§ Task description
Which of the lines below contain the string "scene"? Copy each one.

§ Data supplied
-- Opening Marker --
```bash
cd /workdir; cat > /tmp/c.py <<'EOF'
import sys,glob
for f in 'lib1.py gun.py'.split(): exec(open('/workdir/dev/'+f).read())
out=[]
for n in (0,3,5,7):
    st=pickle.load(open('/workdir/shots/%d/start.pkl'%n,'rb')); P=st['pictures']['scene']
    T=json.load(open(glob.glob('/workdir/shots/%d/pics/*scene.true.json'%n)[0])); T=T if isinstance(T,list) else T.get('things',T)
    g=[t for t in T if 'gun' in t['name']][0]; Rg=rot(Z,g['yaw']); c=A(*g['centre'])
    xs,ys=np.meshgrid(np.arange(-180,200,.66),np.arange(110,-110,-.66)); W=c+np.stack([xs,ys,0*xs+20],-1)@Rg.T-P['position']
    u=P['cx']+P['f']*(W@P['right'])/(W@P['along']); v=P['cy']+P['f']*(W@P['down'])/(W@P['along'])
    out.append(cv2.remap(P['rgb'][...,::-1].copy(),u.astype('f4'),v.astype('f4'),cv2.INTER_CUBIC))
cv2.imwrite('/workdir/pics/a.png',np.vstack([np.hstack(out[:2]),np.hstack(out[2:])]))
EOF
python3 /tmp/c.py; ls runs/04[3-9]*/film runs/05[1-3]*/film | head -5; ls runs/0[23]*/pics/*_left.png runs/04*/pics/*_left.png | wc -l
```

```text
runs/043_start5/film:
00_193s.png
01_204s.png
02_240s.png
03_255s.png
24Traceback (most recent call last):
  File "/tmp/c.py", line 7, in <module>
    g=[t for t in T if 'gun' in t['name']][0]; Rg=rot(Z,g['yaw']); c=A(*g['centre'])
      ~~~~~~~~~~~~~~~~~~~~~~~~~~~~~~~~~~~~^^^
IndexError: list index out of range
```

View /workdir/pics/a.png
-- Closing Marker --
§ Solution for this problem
    st=pickle.load(open('/workdir/shots/%d/start.pkl'%n,'rb')); P=st['pictures']['scene']
    T=json.load(open(glob.glob('/workdir/shots/%d/pics/*scene.true.json'%n)[0])); T=T if isinstance(T,list) else T.get('things',T)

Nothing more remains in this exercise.